Another big problem is the co-pay system. I have good health insurance that costs me $12.00 a month. Catch is that there is a $3,000.00 deductible. I have no problem with this, I go to the doctor maybe twice a year and, not counting proscriptions, spend under $500.00 a year on everything. If I need it for major medical it is there.
I think I am the only person in my branch who chose this plan. The rest chose the kind where you pay $10.00 or $20.00 a visit and they go for a stubbed toe.
I think I am the only person in my branch who chose this plan. The rest chose the kind where you pay $10.00 or $20.00 a visit and they go for a stubbed toe.
I never thought that I'd say this, but thank goodness for the passage of HIPPA, at least the "portability" portion of it. You see, I used to work for a company with no insurance benefits, and being the somewhat responsible sort, I decided to get my own insurance... This was back around 1995 or so... While I rarely used my insurance, not bothering to see the doctor for more than a year at a time, I did have 2 problems... I was diagnosed with Crohns Disease, and I needed emergency back surgury, due to an extruded disk (into my spinal canal). Well, while my insurance had always gone up substantially every year, whether I ever filed a claim or not, the last 3 years I had my insurance, it seemed as if the insurance company was trying to force me to drop my coverage by really jacking up the cost of my premiums. FWIW, I haven't had a single claim at all in the last two years (no Dr visits, or Rx) of coverage... But the cost went up 24% and 29% a year respectively... Luckily, the company I worked for was bought by a very large company, and due to HIPPA, they had to accept me into their insurance coverage... Which runs about $90 a month... Had I not gotten that coverage, my insurance premiums on my self insured policy would have run $495 a month... And that was with a $4000 deductible, the greatest they would allow.

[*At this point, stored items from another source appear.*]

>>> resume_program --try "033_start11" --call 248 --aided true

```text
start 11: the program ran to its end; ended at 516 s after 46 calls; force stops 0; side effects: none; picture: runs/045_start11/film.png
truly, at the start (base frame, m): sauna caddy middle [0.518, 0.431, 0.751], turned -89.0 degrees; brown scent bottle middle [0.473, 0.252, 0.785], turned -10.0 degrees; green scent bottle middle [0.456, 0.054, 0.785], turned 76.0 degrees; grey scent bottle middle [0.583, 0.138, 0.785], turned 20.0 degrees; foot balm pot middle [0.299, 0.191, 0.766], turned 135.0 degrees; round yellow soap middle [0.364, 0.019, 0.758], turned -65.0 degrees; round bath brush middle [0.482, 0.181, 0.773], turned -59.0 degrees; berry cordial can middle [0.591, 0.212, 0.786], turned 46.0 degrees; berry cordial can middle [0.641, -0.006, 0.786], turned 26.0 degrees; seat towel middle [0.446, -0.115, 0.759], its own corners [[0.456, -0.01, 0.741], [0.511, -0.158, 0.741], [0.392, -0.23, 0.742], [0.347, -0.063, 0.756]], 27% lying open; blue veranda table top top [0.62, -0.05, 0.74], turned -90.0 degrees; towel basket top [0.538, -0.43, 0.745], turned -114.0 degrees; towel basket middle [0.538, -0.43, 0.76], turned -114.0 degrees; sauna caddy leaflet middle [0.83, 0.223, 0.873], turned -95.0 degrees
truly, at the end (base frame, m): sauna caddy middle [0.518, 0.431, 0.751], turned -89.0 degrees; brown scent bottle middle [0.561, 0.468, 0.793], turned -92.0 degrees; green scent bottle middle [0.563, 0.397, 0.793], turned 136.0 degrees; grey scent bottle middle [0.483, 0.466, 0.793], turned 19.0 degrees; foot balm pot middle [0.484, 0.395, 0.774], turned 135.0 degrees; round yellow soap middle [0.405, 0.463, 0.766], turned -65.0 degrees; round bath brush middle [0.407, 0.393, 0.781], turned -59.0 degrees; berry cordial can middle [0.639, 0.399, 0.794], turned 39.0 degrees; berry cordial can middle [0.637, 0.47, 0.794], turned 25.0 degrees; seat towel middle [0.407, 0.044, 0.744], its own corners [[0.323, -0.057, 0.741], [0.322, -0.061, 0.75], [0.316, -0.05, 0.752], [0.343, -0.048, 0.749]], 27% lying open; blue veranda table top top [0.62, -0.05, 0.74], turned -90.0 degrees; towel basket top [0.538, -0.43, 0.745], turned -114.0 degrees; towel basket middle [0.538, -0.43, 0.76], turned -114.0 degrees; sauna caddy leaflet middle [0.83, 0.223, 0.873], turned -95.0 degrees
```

At the rate things were going, I figured that I would be able to afford another 2 years of insurance at most... After that, I would have had to sell my house for just a few more years of coverage, or dropped it entirely.
Mark
You have made a responsible choice to use insurance as a safety net against an unexpected financial disaster rather than as an admission ticket to an all-you-can-consume medical smorgasbord.
The co-pay system is in place to avoid making medical care totally free and thereby make it cheaper for Moms and senior citizens to socialize at the Doctor's Wating Room that it would be to socialize at the local latte stand or bowling alley.
When I was an active duty Navy medical officer, "recreational medicine" by bored dependant wives (Dependant Wife, Navy Active Duty.....Military ID Code: DWNAD.......Pronounced "Dwah-Nads") was becoming such a problem that the Navy was seriously considering instituting a co-pay system of $5 per medical visit so that DWNAD's would consider taking their four kids to Chuck E. Cheese instead of the Navy Clinic on a boring rainy day.